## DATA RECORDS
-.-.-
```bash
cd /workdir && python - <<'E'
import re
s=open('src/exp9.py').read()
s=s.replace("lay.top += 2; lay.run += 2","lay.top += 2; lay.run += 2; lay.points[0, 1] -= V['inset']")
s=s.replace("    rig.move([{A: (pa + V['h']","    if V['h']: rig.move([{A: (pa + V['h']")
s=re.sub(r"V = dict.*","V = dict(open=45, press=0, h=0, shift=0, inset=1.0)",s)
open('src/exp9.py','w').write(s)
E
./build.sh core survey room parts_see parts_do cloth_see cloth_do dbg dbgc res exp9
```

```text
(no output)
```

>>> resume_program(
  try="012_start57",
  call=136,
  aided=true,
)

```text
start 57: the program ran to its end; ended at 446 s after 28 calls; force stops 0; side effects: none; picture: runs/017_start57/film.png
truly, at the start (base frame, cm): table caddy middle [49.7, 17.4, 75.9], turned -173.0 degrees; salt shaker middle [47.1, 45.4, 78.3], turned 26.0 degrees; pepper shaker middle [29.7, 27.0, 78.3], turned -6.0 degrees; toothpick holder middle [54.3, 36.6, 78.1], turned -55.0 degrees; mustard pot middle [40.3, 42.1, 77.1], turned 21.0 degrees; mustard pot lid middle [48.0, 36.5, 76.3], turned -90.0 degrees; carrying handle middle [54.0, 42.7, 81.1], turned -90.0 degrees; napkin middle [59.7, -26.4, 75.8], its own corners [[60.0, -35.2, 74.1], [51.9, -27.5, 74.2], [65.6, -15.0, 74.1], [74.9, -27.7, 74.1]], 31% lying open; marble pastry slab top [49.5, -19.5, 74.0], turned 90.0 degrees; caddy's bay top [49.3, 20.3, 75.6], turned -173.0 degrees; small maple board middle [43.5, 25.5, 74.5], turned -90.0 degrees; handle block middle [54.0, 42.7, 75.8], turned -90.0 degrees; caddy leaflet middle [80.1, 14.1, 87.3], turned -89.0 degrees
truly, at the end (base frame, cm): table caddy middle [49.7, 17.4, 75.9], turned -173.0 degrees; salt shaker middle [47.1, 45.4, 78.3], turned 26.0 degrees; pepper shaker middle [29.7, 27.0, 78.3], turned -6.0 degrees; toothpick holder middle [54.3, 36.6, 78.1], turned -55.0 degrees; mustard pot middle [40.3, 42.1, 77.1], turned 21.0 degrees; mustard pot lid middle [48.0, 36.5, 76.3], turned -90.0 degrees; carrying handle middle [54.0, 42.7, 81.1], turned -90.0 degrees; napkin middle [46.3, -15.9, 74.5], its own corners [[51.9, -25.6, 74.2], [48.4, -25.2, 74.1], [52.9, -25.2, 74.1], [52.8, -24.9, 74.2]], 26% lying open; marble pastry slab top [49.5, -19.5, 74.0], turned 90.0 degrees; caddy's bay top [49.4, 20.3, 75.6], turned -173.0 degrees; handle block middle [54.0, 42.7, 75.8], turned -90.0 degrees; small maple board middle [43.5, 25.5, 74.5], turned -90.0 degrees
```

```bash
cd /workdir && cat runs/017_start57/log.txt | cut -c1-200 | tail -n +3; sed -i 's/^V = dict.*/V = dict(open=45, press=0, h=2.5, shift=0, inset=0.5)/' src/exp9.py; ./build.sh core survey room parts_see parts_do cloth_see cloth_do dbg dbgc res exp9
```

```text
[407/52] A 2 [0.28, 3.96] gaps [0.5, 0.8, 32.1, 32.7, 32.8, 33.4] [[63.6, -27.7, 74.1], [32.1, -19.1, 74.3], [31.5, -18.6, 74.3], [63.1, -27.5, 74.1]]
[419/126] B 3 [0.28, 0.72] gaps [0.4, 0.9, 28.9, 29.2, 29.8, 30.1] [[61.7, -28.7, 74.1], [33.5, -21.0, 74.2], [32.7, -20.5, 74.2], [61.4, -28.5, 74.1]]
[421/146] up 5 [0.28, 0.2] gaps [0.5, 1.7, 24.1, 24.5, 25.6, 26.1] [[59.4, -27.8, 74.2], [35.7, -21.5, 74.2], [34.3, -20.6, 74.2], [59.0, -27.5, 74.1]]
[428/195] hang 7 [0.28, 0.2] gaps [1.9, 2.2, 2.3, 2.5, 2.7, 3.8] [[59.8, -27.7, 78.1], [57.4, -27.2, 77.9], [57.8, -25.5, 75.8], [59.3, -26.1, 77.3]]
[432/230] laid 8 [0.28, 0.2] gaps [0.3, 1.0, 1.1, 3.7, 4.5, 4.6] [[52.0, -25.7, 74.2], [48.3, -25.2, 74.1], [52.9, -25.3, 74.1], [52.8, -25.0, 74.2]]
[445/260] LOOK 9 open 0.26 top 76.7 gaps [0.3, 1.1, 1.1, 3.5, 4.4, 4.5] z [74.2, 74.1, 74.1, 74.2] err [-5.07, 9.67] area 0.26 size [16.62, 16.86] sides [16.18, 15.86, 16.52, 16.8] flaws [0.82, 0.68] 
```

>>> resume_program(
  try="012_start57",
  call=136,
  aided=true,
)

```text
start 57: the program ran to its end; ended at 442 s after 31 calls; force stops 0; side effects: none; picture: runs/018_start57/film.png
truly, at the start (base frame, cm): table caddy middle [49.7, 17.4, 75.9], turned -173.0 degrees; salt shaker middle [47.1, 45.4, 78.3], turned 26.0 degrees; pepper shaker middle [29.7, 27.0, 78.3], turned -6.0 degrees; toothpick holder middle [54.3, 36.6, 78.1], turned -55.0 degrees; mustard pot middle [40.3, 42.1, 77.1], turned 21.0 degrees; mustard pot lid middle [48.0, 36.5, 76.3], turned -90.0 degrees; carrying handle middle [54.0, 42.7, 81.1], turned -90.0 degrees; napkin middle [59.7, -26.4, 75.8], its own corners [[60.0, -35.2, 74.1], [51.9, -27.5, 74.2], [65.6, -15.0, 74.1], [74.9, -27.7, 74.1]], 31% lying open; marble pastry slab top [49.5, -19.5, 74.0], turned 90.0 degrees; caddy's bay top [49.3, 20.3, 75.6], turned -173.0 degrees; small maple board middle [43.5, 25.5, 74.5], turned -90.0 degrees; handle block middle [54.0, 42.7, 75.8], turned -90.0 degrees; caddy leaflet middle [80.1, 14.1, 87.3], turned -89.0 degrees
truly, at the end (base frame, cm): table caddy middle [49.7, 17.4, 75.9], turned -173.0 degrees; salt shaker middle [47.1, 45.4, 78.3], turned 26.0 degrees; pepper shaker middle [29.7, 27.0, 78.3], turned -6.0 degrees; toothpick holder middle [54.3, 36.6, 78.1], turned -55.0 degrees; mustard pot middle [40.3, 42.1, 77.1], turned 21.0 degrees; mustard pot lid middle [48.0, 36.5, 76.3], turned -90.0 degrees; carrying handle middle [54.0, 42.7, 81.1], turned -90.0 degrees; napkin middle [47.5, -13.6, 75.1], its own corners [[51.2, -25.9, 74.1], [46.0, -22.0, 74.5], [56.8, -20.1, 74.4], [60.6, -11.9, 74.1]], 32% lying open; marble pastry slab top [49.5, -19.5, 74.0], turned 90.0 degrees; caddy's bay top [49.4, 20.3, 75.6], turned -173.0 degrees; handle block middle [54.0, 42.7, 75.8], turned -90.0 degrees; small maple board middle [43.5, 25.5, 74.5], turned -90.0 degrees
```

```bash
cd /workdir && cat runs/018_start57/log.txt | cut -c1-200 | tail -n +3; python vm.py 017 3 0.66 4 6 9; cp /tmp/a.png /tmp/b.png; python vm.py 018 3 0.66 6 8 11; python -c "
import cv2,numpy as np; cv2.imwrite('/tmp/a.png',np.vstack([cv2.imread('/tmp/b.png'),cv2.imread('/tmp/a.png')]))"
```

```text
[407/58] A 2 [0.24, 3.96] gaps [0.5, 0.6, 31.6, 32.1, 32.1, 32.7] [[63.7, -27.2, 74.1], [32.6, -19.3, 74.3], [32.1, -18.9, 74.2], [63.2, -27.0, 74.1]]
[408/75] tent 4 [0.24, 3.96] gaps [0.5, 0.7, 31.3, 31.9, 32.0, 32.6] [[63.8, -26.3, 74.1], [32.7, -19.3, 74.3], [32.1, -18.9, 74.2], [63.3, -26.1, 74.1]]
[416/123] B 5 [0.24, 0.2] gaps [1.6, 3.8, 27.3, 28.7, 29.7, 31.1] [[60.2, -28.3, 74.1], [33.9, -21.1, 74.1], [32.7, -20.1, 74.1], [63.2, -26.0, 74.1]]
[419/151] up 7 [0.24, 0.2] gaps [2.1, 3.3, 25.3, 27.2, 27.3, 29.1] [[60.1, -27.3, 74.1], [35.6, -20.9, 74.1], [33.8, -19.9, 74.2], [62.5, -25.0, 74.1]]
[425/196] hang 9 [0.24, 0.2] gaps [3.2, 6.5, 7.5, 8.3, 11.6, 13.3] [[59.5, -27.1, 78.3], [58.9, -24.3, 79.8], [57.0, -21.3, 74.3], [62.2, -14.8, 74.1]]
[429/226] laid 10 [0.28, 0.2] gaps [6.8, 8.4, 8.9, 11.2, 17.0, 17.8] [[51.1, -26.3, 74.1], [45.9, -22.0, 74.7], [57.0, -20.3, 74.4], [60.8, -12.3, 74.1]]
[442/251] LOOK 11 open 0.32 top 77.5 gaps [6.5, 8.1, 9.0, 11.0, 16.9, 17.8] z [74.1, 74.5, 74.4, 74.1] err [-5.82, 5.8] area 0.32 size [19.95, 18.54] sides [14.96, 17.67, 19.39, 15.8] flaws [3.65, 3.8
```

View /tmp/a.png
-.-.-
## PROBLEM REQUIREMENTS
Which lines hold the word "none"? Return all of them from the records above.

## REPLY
start 57: the program ran to its end; ended at 446 s after 28 calls; force stops 0; side effects: none; picture: runs/017_start57/film.png
start 57: the program ran to its end; ended at 442 s after 31 calls; force stops 0; side effects: none; picture: runs/018_start57/film.png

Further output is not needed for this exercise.